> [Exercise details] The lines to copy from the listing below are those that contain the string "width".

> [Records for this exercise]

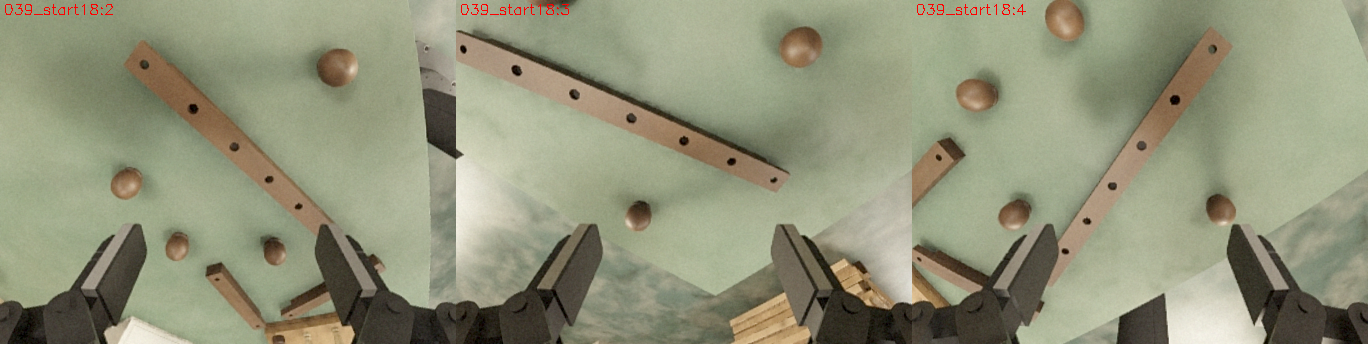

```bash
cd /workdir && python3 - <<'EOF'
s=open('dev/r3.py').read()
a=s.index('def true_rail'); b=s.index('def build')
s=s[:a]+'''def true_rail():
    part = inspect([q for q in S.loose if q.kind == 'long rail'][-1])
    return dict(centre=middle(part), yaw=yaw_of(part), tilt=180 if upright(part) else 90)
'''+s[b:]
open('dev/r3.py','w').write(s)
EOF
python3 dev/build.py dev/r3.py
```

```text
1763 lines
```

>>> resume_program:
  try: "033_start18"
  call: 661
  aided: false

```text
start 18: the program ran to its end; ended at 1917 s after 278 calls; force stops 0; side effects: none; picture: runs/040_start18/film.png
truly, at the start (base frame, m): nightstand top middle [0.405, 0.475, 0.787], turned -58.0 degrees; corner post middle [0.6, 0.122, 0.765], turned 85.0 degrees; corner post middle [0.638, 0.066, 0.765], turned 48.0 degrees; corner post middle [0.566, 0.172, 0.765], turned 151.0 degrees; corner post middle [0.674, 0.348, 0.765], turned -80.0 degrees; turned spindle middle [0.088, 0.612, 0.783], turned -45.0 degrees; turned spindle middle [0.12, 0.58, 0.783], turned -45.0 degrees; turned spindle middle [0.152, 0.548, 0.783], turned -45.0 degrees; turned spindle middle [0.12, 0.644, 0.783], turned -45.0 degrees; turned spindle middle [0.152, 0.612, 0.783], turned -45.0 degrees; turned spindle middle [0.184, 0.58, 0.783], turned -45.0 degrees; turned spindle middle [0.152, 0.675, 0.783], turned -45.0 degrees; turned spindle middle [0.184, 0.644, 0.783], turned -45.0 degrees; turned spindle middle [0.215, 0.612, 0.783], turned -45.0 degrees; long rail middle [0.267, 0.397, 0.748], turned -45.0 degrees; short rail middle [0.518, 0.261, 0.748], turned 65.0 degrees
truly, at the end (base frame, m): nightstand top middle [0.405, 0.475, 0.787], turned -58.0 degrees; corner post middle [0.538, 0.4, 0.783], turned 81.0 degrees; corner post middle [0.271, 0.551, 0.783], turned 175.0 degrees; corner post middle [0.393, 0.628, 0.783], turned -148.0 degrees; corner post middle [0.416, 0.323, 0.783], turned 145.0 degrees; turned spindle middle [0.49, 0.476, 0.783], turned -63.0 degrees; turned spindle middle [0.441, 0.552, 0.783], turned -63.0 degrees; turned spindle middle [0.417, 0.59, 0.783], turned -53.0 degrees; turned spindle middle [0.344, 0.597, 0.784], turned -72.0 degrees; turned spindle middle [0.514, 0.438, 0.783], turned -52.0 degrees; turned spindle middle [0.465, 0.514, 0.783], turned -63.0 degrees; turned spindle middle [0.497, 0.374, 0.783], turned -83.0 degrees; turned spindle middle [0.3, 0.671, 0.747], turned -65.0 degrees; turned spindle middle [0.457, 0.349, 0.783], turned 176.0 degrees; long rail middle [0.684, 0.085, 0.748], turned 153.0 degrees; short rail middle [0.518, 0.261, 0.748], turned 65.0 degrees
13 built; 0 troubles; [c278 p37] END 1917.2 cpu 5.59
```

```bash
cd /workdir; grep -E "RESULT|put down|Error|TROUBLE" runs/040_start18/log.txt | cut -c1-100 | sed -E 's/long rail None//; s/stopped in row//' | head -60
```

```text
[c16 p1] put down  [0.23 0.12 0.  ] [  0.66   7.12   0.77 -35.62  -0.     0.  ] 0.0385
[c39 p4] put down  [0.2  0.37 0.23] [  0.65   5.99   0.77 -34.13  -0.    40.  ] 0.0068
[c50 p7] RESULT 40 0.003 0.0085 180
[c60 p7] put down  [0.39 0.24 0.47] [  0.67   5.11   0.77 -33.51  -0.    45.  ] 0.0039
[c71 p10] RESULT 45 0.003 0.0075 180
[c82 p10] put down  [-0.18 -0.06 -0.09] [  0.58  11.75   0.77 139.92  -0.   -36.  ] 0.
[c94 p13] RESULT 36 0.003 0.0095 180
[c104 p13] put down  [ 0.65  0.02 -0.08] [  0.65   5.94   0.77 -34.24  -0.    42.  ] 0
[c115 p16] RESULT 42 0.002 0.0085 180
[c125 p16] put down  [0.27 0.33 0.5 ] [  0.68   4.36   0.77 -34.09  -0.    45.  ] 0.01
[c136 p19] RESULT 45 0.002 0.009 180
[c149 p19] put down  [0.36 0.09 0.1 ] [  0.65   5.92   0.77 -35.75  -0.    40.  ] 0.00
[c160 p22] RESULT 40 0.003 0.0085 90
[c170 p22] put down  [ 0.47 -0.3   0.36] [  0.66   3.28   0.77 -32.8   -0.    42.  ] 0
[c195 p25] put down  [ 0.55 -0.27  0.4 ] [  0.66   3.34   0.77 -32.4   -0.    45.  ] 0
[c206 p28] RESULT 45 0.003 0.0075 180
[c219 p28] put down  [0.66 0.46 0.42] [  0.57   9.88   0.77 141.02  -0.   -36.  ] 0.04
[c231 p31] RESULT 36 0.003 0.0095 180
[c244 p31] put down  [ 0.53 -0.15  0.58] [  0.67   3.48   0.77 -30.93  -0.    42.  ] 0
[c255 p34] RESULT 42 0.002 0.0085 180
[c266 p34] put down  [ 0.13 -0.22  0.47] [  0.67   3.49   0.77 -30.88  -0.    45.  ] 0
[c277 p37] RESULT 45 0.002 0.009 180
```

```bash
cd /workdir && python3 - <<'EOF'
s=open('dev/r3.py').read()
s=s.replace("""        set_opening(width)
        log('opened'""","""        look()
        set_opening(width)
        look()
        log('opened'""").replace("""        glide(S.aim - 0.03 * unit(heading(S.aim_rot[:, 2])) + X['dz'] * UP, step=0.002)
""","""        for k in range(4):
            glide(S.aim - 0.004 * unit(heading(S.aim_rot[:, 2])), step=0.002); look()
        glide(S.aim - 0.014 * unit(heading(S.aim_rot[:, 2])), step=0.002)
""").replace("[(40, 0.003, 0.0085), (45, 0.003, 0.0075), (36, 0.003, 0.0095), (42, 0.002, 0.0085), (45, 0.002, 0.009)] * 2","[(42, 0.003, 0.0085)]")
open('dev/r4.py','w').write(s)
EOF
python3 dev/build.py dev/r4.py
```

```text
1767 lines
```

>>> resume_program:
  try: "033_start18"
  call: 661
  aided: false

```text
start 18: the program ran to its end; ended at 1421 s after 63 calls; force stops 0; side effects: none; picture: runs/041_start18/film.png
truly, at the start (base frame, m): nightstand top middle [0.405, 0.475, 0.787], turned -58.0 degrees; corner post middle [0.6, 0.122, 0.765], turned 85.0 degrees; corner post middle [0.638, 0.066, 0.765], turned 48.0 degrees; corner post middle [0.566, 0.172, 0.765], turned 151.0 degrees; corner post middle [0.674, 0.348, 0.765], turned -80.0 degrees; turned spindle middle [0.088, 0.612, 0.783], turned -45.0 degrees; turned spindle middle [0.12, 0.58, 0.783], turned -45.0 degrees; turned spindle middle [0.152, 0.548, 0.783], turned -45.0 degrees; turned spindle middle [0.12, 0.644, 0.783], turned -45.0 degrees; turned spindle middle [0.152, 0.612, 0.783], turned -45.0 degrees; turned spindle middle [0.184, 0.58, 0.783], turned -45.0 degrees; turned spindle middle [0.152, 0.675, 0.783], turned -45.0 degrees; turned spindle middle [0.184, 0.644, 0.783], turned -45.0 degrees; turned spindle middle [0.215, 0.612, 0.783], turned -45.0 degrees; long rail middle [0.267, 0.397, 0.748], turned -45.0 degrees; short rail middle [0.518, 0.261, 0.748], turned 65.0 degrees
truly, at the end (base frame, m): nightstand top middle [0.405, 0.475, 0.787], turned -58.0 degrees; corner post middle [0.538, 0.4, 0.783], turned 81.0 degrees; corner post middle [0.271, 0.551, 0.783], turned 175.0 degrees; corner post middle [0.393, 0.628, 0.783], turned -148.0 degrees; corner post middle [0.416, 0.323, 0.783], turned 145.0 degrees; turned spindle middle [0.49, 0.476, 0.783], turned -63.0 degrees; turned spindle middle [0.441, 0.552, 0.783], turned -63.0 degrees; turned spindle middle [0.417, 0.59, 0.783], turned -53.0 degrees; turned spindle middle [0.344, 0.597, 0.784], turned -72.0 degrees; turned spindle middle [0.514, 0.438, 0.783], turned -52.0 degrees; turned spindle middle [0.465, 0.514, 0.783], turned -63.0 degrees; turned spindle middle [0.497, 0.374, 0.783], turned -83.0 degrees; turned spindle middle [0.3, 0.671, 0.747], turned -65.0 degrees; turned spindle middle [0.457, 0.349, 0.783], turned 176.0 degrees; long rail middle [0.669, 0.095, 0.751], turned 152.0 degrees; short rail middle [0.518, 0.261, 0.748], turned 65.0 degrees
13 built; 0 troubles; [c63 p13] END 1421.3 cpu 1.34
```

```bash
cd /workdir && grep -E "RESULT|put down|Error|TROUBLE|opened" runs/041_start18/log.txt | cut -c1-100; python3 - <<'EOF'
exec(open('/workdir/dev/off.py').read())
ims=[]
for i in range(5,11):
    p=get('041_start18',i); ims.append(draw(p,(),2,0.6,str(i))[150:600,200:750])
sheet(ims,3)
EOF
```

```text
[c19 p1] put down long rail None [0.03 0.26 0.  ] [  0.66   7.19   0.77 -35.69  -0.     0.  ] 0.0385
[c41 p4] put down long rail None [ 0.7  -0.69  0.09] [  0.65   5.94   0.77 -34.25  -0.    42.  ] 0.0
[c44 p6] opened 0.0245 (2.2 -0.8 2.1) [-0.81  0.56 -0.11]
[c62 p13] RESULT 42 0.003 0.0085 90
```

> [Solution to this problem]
s=s.replace("""        set_opening(width)
        set_opening(width)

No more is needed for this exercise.